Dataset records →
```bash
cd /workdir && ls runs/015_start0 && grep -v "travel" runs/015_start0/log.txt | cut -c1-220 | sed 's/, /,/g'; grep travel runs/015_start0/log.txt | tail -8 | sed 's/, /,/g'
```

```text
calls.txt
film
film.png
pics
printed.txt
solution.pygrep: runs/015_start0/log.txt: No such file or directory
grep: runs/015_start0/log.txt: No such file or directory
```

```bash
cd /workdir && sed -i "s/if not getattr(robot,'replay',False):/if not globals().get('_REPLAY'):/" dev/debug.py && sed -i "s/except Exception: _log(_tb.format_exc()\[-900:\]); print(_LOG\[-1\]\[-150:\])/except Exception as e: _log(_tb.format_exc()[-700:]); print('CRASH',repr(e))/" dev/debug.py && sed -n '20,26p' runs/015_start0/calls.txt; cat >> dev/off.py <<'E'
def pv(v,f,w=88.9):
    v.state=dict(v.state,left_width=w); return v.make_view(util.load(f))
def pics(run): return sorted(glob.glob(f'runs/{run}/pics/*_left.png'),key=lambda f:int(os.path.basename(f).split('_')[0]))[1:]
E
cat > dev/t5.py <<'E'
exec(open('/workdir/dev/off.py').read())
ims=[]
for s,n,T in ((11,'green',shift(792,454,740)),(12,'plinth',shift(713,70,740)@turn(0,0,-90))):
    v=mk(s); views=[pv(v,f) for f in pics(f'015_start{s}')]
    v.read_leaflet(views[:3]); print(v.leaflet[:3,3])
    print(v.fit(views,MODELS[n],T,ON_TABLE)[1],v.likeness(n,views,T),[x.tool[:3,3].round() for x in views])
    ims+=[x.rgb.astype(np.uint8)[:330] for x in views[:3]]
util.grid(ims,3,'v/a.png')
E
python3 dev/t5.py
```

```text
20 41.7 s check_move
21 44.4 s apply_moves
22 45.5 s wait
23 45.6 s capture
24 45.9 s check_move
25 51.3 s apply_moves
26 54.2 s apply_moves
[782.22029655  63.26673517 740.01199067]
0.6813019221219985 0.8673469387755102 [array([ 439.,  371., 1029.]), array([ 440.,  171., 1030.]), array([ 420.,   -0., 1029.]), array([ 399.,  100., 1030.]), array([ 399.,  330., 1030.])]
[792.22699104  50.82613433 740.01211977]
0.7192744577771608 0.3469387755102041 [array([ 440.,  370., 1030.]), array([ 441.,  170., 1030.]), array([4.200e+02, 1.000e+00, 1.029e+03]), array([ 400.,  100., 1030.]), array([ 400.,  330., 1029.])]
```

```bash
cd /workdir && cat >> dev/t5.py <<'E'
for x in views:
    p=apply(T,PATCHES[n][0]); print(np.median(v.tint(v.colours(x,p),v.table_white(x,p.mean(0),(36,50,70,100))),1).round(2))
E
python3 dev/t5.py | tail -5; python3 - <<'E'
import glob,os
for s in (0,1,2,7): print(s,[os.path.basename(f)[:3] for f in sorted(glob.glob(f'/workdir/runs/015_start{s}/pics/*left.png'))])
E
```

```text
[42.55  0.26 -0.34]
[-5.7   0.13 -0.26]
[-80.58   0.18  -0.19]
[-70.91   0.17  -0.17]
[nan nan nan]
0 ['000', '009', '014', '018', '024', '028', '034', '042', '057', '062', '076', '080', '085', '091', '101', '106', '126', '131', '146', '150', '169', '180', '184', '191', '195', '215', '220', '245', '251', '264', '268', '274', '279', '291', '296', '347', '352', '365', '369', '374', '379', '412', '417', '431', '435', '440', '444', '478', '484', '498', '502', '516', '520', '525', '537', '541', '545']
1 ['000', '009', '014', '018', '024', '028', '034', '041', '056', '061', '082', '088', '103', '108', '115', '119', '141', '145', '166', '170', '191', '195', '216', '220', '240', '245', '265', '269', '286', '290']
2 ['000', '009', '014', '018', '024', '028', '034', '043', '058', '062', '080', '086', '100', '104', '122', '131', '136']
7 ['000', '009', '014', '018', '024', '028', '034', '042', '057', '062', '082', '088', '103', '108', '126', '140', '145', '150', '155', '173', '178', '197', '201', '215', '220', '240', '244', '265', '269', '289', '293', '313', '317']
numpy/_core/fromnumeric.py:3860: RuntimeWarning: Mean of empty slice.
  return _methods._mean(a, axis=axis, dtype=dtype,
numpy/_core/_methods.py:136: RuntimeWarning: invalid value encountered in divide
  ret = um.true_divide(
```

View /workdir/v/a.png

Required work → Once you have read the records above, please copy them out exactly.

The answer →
```bash
cd /workdir && ls runs/015_start0 && grep -v "travel" runs/015_start0/log.txt | cut -c1-220 | sed 's/, /,/g'; grep travel runs/015_start0/log.txt | tail -8 | sed 's/, /,/g'
```

```text
calls.txt
film
film.png
pics
printed.txt
solution.pygrep: runs/015_start0/log.txt: No such file or directory
grep: runs/015_start0/log.txt: No such file or directory
```

```bash
cd /workdir && sed -i "s/if not getattr(robot,'replay',False):/if not globals().get('_REPLAY'):/" dev/debug.py && sed -i "s/except Exception: _log(_tb.format_exc()\[-900:\]); print(_LOG\[-1\]\[-150:\])/except Exception as e: _log(_tb.format_exc()[-700:]); print('CRASH',repr(e))/" dev/debug.py && sed -n '20,26p' runs/015_start0/calls.txt; cat >> dev/off.py <<'E'
def pv(v,f,w=88.9):
    v.state=dict(v.state,left_width=w); return v.make_view(util.load(f))
def pics(run): return sorted(glob.glob(f'runs/{run}/pics/*_left.png'),key=lambda f:int(os.path.basename(f).split('_')[0]))[1:]
E
cat > dev/t5.py <<'E'
exec(open('/workdir/dev/off.py').read())
ims=[]
for s,n,T in ((11,'green',shift(792,454,740)),(12,'plinth',shift(713,70,740)@turn(0,0,-90))):
    v=mk(s); views=[pv(v,f) for f in pics(f'015_start{s}')]
    v.read_leaflet(views[:3]); print(v.leaflet[:3,3])
    print(v.fit(views,MODELS[n],T,ON_TABLE)[1],v.likeness(n,views,T),[x.tool[:3,3].round() for x in views])
    ims+=[x.rgb.astype(np.uint8)[:330] for x in views[:3]]
util.grid(ims,3,'v/a.png')
E
python3 dev/t5.py
```

```text
20 41.7 s check_move
21 44.4 s apply_moves
22 45.5 s wait
23 45.6 s capture
24 45.9 s check_move
25 51.3 s apply_moves
26 54.2 s apply_moves
[782.22029655  63.26673517 740.01199067]
0.6813019221219985 0.8673469387755102 [array([ 439.,  371., 1029.]), array([ 440.,  171., 1030.]), array([ 420.,   -0., 1029.]), array([ 399.,  100., 1030.]), array([ 399.,  330., 1030.])]
[792.22699104  50.82613433 740.01211977]
0.7192744577771608 0.3469387755102041 [array([ 440.,  370., 1030.]), array([ 441.,  170., 1030.]), array([4.200e+02, 1.000e+00, 1.029e+03]), array([ 400.,  100., 1030.]), array([ 400.,  330., 1029.])]
```

```bash
cd /workdir && cat >> dev/t5.py <<'E'
for x in views:
    p=apply(T,PATCHES[n][0]); print(np.median(v.tint(v.colours(x,p),v.table_white(x,p.mean(0),(36,50,70,100))),1).round(2))
E
python3 dev/t5.py | tail -5; python3 - <<'E'
import glob,os
for s in (0,1,2,7): print(s,[os.path.basename(f)[:3] for f in sorted(glob.glob(f'/workdir/runs/015_start{s}/pics/*left.png'))])
E
```

```text
[42.55  0.26 -0.34]
[-5.7   0.13 -0.26]
[-80.58   0.18  -0.19]
[-70.91   0.17  -0.17]
[nan nan nan]
0 ['000', '009', '014', '018', '024', '028', '034', '042', '057', '062', '076', '080', '085', '091', '101', '106', '126', '131', '146', '150', '169', '180', '184', '191', '195', '215', '220', '245', '251', '264', '268', '274', '279', '291', '296', '347', '352', '365', '369', '374', '379', '412', '417', '431', '435', '440', '444', '478', '484', '498', '502', '516', '520', '525', '537', '541', '545']
1 ['000', '009', '014', '018', '024', '028', '034', '041', '056', '061', '082', '088', '103', '108', '115', '119', '141', '145', '166', '170', '191', '195', '216', '220', '240', '245', '265', '269', '286', '290']
2 ['000', '009', '014', '018', '024', '028', '034', '043', '058', '062', '080', '086', '100', '104', '122', '131', '136']
7 ['000', '009', '014', '018', '024', '028', '034', '042', '057', '062', '082', '088', '103', '108', '126', '140', '145', '150', '155', '173', '178', '197', '201', '215', '220', '240', '244', '265', '269', '289', '293', '313', '317']
numpy/_core/fromnumeric.py:3860: RuntimeWarning: Mean of empty slice.
  return _methods._mean(a, axis=axis, dtype=dtype,
numpy/_core/_methods.py:136: RuntimeWarning: invalid value encountered in divide
  ret = um.true_divide(
```

View /workdir/v/a.png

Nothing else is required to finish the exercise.